The Queen's Gambit
2020 - United StatesIt could not have been an easy "pitch": set in the high octane world of competitive chess, The Queen's Gambit is the story of a wholly fictional female player in the 1950s and 60s. Orphaned, she learns to play chess and turns out to be very good at it. She eventually gets adopted and wins a lot of chess matches. Then she loses a couple. Then she wins again. That is basically it.
There are no great twists or reversals or reveals, none of the stuff the scriptwriting books tell us really make a story exciting. There are no real villains or seemingly insurmountable obstacles. There is a subplot, and it cannot be called any more than that, about our heroine's apparent reliance on prescription medication and her drinking too much on occasion, but this is not at heart one of those powerful stories about overcoming addiction and alcoholism.
That The Queen's Gambit, having broken all the rules, was such a big hit with viewers and critics alike is due simply to it being a beautiful piece of craftsmanship - in its storytelling, its playing, and its production.
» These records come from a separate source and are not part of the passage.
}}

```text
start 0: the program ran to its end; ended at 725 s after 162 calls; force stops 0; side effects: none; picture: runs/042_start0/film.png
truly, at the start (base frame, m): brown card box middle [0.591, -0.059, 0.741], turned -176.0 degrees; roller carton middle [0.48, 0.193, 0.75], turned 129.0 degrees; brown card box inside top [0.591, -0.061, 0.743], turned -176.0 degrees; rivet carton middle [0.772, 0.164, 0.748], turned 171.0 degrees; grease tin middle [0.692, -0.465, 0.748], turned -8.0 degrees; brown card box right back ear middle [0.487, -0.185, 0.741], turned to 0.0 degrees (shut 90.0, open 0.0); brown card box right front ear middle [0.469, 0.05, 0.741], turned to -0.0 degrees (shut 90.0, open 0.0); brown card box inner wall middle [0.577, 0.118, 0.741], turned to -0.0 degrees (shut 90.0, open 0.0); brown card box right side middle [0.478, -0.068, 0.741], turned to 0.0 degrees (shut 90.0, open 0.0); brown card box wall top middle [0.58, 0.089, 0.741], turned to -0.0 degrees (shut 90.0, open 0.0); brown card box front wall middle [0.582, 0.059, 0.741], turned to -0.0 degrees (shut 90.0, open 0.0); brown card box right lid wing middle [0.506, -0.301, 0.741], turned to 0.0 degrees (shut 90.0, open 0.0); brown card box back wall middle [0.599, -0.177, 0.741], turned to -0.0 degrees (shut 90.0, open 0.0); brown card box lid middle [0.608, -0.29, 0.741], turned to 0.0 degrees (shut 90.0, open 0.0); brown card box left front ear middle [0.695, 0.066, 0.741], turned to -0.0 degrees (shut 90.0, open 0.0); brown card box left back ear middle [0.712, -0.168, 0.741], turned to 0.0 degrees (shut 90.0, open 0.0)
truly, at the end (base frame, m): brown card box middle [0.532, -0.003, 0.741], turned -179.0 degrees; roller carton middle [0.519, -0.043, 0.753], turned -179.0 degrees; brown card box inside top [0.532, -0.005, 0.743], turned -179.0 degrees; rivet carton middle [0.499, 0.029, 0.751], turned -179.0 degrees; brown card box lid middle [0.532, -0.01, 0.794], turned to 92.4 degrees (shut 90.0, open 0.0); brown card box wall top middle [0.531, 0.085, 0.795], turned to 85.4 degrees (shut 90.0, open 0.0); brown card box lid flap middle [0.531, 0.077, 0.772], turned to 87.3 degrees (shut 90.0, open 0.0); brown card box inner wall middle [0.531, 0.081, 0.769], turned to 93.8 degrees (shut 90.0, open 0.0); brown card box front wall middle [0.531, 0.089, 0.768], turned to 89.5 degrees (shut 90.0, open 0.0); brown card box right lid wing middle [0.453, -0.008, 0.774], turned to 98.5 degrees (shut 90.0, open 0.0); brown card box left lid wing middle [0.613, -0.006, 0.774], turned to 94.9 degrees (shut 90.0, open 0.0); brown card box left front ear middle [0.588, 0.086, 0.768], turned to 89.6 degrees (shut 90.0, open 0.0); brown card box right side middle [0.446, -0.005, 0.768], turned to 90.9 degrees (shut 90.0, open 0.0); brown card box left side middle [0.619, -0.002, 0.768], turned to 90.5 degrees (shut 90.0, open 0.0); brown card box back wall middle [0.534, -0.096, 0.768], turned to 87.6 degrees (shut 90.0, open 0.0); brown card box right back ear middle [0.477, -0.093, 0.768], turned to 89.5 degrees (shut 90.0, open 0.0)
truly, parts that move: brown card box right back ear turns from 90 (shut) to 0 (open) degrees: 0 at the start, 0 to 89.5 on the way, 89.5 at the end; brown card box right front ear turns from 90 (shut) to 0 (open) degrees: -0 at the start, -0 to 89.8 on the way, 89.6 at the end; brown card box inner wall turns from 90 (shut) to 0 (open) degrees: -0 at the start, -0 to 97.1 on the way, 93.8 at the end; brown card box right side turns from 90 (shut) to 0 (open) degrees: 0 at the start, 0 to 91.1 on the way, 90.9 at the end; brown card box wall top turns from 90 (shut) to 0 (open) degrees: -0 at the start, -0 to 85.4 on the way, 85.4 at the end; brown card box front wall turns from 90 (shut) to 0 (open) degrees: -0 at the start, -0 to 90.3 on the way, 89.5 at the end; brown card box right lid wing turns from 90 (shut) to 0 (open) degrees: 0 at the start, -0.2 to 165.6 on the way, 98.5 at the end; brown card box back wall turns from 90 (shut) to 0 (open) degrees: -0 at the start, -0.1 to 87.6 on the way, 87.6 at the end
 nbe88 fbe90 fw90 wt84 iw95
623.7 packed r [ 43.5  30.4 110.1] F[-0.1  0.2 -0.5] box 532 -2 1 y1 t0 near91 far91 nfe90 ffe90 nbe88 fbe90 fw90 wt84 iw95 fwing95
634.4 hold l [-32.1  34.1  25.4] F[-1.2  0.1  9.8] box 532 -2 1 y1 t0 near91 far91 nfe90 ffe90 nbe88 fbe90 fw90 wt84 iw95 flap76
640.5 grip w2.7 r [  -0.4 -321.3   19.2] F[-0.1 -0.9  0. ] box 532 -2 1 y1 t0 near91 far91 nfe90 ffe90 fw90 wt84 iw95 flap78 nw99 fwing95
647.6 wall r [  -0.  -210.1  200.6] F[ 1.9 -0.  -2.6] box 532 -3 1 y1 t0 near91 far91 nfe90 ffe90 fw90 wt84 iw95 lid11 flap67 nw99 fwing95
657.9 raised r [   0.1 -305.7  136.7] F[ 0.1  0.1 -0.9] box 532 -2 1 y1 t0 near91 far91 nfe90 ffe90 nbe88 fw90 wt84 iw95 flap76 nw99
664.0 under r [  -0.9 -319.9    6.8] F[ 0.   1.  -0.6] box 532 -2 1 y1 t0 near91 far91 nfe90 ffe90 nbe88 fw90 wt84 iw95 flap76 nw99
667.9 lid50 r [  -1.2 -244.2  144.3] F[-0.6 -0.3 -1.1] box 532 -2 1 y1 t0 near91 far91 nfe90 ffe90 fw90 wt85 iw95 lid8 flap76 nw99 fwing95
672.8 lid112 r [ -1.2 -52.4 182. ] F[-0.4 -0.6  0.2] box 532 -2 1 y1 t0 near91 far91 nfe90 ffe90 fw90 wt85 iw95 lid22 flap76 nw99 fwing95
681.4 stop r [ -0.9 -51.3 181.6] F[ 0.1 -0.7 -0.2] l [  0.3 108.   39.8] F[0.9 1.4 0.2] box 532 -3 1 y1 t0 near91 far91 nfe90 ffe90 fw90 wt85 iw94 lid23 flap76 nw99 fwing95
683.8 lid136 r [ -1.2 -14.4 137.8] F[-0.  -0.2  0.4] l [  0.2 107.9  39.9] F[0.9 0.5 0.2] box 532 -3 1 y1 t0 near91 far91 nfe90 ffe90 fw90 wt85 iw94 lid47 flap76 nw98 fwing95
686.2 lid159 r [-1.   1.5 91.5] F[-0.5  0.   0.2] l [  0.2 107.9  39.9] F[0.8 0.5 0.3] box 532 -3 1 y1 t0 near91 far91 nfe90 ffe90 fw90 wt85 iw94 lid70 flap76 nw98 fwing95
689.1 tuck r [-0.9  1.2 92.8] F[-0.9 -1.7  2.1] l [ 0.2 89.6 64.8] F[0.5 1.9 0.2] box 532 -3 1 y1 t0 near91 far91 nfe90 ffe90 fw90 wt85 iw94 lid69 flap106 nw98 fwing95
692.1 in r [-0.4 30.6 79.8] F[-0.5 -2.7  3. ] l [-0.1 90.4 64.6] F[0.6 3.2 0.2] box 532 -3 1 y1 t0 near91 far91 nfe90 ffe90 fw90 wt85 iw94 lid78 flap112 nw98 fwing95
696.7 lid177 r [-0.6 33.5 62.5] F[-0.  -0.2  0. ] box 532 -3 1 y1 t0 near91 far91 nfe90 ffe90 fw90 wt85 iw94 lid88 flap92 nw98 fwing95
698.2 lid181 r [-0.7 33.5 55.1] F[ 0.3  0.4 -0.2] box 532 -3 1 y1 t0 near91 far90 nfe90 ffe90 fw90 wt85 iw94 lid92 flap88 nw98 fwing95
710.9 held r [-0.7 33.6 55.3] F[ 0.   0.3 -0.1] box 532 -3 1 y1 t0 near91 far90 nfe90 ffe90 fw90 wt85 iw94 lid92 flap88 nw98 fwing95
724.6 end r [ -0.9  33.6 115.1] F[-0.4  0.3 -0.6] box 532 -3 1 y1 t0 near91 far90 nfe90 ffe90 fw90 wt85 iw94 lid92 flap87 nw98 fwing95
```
Apart from the easy to forget fact that its protagonist, Beth Harmon, is fictional, the structure of The Queen's Gambit is that of an old fashioned "biopic" or "miniseries" about a real person. The familiarity of this structure actually tricks us into thinking of Beth as a real person even when we know she is not. The absence of all those dramatic twists and reversals helps this process and actually makes the story more compelling. Audiences have become so used to those crude devices that they see them coming a mile away. We take it for granted that we are going to be surprised so that it comes as a surprise, a pleasant surprise, when things work out as they probably would in the real world.
The script seems to toy quite deliberately with our expectations. We think we know where it is going when we see the stern looking ladies at the dour orphanage, the old janitor who looks like a creepy loner, and the beaten down adoptive mother whose dreams have been destroyed. We are wrong, sometimes very wrong.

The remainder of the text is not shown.